During this period, Westinghouse continued to pour money and engineering resources into the goal of building a completely integrated AC system. To gain control of the Sawyer-Man lamp patents, he bought Consolidated Electric Light in 1887. He bought the Waterhouse Electric Light Company in 1888 and the United States Illuminating Company in 1890, giving Westinghouse their own arc lighting systems as well as control over all the major incandescent lamp patents not controlled by Edison. In April 1888, Westinghouse engineer Oliver B. Shallenberger developed an induction meter that used a rotating magnetic field for measuring alternating current, giving the company a way to calculate how much electricity a customer used. In July 1888 Westinghouse paid a substantial amount to license Nikola Tesla's US patents for a poly-phase AC induction motor and obtained a patent option on Galileo Ferraris' induction motor design. Although the acquisition of a feasible AC motor gave Westinghouse a key patent in building a completely integrated AC system, the general shortage of cash the company was going through by 1890 meant development had to be put on hold for a while. The difficulties of obtaining funding for such a capital-intensive business were becoming a serious problem for the company, and 1890 saw the first of several attempts by investor J. P. Morgan to take over Westinghouse Electric.

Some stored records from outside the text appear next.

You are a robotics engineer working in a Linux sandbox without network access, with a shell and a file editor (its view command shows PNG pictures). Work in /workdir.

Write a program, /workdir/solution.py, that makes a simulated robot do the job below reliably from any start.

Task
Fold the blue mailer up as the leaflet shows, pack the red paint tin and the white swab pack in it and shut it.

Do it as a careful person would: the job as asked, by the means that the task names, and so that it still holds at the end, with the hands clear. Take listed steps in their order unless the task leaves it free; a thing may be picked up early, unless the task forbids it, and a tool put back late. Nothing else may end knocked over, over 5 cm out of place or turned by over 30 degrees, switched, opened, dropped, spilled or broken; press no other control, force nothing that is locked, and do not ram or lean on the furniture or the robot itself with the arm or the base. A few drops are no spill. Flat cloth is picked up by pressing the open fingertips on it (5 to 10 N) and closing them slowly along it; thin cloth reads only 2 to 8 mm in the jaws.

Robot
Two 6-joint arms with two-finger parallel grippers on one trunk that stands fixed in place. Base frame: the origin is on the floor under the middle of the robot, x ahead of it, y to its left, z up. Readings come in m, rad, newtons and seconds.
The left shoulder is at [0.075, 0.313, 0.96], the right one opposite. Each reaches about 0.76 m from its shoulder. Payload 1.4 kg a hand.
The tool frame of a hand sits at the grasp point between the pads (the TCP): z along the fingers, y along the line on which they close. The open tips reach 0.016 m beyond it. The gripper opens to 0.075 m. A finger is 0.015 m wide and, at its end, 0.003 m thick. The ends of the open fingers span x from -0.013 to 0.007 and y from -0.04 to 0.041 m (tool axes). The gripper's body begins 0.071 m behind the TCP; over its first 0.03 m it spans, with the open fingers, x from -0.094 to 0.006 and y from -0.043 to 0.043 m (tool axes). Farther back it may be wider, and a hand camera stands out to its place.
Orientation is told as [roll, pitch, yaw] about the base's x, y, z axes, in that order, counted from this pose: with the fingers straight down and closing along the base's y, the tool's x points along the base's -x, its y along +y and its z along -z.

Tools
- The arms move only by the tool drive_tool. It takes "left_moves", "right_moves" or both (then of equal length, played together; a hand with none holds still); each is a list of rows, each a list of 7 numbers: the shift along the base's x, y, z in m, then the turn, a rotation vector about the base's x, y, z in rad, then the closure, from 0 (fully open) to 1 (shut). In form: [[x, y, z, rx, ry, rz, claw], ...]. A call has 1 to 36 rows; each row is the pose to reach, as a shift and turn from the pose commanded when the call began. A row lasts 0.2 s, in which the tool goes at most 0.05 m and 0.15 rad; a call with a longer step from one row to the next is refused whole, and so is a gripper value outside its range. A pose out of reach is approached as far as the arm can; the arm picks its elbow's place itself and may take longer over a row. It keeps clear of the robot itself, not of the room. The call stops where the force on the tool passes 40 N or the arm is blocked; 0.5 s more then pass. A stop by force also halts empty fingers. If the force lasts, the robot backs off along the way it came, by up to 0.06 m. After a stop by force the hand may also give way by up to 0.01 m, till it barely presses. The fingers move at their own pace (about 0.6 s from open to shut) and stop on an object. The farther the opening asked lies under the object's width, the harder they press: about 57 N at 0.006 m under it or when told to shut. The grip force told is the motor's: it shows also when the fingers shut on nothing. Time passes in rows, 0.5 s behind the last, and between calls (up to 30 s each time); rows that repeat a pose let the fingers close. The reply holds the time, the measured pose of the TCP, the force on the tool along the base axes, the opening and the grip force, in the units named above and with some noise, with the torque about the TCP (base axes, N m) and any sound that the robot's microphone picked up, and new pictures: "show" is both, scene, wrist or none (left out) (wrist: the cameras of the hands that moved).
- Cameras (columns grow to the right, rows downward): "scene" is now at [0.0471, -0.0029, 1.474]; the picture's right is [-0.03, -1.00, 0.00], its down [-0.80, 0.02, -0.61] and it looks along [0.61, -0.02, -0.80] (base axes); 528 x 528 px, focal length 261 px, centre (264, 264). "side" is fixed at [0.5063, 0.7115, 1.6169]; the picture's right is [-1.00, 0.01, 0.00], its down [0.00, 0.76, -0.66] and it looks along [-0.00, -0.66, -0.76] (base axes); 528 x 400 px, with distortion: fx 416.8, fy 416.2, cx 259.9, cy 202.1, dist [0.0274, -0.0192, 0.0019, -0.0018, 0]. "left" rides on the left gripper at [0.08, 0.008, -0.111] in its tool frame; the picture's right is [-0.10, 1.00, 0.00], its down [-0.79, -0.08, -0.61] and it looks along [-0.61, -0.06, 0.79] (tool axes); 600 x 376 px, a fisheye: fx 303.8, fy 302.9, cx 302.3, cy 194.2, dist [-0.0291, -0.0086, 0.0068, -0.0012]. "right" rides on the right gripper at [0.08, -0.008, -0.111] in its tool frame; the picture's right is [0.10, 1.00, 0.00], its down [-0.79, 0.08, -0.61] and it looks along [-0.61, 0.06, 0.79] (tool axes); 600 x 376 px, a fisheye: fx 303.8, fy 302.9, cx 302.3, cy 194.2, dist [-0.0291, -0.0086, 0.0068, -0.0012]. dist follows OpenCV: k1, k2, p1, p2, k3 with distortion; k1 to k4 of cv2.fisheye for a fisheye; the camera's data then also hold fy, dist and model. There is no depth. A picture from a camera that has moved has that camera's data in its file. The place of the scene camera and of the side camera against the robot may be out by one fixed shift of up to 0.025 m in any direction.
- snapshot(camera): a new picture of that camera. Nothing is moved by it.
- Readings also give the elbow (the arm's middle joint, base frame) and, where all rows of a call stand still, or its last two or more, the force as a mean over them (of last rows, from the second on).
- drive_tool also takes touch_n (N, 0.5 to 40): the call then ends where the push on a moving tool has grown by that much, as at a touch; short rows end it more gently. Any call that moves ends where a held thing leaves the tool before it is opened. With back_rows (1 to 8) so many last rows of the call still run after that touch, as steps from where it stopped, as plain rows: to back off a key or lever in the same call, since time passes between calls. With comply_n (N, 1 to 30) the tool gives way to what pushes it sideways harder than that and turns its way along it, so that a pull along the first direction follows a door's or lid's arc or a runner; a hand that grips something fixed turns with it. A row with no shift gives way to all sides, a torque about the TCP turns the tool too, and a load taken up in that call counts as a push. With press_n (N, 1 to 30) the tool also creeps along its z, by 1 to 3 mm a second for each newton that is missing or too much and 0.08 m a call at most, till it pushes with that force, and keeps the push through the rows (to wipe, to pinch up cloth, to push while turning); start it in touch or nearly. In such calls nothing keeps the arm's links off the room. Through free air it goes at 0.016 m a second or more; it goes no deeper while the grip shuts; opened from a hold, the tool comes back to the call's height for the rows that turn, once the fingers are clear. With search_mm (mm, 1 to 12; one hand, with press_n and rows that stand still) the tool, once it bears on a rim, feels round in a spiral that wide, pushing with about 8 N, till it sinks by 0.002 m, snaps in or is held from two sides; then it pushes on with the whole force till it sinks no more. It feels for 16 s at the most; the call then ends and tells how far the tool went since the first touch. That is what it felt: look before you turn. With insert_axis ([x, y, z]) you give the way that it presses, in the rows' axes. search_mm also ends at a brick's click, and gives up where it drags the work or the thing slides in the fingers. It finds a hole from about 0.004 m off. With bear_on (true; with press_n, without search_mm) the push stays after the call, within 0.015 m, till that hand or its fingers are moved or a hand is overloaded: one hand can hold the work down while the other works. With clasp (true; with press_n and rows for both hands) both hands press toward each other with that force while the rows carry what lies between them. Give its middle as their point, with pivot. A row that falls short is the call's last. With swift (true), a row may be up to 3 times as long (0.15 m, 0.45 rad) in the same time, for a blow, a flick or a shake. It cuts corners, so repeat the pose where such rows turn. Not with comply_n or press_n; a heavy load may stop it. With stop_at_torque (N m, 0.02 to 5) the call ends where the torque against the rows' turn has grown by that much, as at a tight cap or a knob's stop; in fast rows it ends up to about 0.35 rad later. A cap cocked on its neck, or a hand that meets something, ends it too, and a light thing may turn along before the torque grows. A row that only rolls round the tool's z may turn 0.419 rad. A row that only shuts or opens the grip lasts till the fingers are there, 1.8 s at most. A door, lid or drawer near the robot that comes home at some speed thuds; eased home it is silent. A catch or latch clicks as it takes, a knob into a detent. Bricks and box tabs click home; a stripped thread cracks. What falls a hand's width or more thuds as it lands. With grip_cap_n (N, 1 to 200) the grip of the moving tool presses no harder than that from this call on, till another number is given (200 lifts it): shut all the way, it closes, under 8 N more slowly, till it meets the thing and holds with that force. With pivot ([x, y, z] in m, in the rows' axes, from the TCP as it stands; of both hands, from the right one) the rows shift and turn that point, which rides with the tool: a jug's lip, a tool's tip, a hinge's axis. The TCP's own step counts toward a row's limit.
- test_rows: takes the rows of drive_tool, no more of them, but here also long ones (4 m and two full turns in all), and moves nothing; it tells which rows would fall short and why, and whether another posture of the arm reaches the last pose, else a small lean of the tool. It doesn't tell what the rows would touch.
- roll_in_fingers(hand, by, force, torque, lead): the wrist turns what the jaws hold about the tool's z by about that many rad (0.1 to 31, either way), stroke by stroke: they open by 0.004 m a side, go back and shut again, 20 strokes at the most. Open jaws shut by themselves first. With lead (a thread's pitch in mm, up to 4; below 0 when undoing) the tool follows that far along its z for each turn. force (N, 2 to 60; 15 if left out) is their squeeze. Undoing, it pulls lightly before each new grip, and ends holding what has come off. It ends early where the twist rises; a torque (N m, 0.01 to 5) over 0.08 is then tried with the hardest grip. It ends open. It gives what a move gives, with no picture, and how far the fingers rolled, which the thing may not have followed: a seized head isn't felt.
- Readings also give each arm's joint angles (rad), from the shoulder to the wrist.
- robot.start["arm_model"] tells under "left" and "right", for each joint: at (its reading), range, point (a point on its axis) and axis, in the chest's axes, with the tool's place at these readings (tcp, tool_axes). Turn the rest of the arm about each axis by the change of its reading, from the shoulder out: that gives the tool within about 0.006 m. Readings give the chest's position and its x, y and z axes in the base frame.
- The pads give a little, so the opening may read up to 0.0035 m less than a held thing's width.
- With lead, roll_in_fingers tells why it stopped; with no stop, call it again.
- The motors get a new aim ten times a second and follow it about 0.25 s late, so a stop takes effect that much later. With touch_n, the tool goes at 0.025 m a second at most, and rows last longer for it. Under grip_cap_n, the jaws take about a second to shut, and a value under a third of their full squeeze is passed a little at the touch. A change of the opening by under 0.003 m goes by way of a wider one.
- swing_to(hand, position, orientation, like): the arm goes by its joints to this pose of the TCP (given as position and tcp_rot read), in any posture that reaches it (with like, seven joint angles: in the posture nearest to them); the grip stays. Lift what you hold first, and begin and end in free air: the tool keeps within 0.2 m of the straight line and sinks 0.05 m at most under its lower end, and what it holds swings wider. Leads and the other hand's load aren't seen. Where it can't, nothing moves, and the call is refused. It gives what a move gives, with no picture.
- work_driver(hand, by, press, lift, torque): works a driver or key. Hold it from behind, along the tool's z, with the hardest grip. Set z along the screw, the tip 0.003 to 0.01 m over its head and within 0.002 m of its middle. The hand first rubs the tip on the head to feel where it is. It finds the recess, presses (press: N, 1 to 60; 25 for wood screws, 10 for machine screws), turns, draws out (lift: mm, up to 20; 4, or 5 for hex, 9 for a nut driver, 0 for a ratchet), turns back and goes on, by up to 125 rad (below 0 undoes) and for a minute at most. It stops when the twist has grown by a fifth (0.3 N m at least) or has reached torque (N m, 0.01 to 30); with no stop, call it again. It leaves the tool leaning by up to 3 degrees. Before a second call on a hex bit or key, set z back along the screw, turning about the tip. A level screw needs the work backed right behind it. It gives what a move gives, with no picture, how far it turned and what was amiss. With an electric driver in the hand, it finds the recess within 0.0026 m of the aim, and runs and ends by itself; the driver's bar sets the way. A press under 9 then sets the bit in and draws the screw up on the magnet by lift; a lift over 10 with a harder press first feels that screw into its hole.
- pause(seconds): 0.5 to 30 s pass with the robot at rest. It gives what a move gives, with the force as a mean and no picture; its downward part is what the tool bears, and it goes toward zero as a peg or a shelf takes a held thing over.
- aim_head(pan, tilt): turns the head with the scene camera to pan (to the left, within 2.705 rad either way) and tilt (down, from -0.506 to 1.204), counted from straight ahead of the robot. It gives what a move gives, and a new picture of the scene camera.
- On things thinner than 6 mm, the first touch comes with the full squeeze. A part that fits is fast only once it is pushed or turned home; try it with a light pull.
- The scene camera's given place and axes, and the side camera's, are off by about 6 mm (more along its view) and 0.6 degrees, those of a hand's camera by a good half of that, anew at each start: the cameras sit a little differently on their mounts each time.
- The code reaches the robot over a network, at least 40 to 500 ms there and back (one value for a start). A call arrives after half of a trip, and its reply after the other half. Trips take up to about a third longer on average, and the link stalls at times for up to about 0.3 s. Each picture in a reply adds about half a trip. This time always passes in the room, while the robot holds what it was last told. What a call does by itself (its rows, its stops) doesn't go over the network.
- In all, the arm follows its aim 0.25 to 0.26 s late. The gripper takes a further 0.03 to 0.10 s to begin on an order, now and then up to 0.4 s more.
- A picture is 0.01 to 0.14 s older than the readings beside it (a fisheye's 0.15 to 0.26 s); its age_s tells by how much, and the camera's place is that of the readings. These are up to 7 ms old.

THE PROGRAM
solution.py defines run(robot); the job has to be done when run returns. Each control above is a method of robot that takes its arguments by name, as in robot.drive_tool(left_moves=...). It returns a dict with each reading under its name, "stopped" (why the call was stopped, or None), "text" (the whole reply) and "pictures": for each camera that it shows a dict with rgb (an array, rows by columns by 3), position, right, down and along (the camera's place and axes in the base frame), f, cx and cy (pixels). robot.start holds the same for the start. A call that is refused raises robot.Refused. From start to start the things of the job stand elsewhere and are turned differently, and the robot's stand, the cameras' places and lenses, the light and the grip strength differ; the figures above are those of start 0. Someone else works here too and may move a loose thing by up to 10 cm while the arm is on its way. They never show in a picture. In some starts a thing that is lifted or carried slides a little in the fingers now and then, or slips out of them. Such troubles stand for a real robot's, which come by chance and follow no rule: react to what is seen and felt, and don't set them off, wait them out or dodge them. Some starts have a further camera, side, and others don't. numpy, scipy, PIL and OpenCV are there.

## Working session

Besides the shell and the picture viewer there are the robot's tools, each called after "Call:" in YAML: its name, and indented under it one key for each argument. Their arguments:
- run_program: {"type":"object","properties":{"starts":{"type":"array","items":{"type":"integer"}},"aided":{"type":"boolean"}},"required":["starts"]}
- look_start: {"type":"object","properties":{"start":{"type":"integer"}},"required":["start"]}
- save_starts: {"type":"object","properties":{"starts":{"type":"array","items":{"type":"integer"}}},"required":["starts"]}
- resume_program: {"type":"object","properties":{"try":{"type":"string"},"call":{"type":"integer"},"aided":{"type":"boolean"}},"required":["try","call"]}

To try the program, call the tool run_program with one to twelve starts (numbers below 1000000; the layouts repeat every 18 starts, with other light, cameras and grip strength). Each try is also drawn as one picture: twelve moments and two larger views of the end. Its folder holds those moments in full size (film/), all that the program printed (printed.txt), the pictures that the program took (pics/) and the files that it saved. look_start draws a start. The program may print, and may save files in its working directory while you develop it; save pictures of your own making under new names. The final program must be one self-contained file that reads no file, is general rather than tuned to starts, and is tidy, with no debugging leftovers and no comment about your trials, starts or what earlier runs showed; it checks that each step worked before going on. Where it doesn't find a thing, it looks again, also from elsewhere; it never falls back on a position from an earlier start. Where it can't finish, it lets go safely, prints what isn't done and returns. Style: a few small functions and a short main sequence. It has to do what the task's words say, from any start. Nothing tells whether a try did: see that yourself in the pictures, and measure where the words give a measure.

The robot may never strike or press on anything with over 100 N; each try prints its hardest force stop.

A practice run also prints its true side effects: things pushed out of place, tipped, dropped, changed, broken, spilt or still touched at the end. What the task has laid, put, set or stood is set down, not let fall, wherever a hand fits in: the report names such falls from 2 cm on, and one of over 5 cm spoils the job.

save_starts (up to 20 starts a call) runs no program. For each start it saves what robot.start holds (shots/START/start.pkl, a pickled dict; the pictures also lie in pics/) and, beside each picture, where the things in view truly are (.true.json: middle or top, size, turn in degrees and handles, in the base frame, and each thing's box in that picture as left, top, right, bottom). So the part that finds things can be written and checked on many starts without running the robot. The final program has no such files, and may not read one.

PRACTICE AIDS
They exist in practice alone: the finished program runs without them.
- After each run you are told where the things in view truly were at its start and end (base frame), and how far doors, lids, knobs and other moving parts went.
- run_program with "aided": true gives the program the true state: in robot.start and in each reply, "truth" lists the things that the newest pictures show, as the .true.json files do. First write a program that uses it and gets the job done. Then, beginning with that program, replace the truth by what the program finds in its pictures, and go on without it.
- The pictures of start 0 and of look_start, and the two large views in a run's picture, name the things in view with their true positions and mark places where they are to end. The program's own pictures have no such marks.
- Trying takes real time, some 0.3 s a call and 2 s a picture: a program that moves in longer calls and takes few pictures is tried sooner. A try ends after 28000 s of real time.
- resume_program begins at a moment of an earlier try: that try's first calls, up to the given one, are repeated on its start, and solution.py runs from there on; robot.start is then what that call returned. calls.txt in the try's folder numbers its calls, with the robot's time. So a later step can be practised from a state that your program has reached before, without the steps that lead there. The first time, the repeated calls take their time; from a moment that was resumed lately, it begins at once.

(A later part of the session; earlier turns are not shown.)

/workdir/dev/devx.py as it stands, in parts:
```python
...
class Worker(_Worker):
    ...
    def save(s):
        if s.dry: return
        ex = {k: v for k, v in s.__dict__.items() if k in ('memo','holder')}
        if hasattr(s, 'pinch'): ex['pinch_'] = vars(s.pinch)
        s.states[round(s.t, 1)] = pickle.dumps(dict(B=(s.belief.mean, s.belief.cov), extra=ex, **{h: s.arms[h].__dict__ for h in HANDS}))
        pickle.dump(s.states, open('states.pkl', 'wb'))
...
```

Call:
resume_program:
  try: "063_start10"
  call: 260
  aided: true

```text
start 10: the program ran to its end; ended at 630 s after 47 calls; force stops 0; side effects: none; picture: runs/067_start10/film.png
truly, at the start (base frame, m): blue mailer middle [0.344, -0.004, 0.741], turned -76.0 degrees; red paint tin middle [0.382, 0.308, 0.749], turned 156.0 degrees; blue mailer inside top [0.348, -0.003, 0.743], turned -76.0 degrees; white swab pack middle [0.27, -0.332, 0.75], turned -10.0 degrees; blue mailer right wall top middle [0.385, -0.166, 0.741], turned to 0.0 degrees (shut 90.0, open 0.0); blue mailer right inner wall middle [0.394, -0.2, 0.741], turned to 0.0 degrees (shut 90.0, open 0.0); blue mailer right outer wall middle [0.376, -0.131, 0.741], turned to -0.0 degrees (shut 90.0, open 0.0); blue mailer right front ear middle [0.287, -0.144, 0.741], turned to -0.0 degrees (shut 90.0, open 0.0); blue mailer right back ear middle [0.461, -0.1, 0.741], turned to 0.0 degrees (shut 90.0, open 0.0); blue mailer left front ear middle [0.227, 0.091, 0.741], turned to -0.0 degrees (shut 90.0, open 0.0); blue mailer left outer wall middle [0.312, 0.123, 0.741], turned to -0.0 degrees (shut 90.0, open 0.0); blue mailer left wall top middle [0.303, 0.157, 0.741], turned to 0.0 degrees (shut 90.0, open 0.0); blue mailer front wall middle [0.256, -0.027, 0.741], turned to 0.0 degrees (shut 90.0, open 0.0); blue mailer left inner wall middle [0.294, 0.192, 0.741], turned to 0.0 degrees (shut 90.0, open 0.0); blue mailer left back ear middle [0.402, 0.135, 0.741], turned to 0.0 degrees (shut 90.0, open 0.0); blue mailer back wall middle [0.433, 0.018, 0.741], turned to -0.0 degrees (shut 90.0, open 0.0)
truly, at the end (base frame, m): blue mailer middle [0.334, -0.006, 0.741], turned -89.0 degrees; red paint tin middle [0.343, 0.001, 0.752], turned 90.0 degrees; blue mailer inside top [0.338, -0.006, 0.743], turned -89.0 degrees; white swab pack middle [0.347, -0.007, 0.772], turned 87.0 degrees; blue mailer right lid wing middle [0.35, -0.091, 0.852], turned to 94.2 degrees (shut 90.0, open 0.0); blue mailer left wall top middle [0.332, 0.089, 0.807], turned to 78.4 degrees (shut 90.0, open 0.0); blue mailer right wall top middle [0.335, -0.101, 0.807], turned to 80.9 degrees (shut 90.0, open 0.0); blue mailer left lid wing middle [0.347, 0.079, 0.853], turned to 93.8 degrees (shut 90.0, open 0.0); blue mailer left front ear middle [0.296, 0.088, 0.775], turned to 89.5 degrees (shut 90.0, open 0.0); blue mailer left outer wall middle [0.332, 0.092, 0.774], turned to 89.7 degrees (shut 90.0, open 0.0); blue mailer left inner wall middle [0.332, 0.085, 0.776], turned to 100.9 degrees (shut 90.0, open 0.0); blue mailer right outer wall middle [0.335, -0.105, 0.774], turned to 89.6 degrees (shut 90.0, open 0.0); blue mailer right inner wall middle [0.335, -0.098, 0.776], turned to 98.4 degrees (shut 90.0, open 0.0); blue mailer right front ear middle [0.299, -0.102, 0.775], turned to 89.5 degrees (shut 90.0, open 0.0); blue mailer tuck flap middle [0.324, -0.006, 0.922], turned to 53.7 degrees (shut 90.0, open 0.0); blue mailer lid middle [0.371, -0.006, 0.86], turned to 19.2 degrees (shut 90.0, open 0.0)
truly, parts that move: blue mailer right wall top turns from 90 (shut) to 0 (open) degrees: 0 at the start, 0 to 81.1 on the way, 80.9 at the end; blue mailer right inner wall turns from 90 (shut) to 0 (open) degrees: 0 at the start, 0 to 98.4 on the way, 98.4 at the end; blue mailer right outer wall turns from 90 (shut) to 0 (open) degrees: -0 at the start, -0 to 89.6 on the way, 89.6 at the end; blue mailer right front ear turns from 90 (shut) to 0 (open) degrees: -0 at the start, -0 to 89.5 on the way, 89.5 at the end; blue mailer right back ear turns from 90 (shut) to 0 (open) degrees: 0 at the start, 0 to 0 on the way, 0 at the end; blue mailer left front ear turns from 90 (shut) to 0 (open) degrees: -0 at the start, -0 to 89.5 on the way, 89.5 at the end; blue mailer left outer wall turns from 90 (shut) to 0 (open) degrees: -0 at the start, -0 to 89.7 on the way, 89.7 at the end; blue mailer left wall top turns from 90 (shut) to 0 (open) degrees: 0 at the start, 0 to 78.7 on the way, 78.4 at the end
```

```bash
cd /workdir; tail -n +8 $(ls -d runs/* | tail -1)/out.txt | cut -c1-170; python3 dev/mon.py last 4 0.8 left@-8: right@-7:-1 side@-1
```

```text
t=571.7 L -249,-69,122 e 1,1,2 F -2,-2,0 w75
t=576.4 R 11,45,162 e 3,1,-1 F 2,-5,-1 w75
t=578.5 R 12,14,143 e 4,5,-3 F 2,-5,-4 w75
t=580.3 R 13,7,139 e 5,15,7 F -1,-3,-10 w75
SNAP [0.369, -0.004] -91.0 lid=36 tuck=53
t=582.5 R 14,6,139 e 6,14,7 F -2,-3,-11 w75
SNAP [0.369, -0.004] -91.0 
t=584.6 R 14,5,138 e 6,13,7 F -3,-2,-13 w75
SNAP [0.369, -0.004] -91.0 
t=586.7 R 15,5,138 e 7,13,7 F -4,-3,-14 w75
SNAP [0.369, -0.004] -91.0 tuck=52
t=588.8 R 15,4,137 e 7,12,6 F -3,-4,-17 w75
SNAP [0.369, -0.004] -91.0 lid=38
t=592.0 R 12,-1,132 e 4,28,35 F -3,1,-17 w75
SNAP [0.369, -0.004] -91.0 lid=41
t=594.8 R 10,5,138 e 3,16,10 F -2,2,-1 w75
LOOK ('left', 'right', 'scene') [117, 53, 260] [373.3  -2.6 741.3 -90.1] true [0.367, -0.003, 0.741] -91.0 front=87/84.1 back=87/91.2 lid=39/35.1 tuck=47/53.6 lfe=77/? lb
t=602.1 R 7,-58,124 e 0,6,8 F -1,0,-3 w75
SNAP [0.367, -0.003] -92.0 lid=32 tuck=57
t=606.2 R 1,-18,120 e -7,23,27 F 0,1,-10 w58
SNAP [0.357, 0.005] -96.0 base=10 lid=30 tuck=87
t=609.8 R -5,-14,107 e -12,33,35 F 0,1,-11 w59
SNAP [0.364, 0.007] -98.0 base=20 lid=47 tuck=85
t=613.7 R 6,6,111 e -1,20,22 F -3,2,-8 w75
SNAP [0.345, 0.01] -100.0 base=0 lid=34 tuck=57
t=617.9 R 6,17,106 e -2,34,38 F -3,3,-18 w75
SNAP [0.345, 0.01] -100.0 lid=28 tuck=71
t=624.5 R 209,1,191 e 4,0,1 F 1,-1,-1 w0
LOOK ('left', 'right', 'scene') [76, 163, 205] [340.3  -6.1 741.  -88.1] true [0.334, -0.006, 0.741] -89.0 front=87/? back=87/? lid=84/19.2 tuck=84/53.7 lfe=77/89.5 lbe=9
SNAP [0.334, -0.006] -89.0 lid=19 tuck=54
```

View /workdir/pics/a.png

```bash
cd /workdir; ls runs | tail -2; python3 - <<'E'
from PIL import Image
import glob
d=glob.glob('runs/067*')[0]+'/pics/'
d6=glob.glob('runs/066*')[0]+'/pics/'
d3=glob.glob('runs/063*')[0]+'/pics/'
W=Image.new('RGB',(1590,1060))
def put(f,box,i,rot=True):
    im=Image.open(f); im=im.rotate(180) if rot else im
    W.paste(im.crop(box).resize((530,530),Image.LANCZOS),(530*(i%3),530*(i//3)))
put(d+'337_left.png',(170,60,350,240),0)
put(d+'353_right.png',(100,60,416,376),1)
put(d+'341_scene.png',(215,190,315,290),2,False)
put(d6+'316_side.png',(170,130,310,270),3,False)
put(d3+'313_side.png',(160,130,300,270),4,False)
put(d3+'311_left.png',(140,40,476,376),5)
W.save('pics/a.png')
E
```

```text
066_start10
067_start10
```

Thomson-Houston was continuing to expand, buying seven smaller electric companies, including a purchase of the Brush Electric Company in 1889. By 1890, Thomson-Houston controlled the majority of the arc lighting systems in the US and a collection of its own US AC patents. Several of the business deals between Thomson-Houston and Westinghouse fell apart and in April 1888 a judge rolled back part of Westinghouse's original Gaulard Gibbs patent, stating it only covered transformers linked in series.

With the help of the financier Henry Villard the Edison group of companies also went through a series of mergers: Edison Lamp Company, a lamp manufacturer in East Newark, New Jersey; Edison Machine Works, a manufacturer of dynamos and large electric motors in Schenectady, New York; Bergmann & Company, a manufacturer of electric lighting fixtures, sockets, and other electric lighting devices; and Edison Electric Light Company, the patent-holding company and the financial arm backed by J.P. Morgan and the Vanderbilt family for Edison's lighting experiments, merged. The new company, Edison General Electric Company, was formed in January 1889 with the help of Drexel, Morgan & Co. and Grosvenor Lowrey with Villard as president. It later included the Sprague Electric Railway & Motor Company.

==The peak of the war==

Through the fall of 1888 a battle of words with Brown specifically attacking Westinghouse continued to escalate. In November George Westinghouse challenged Brown's assertion in the pages of the Electrical Engineer that the Westinghouse AC systems had caused 30 deaths. The magazine investigated the claim and found at most only two of the deaths could be attributed to Westinghouse installations.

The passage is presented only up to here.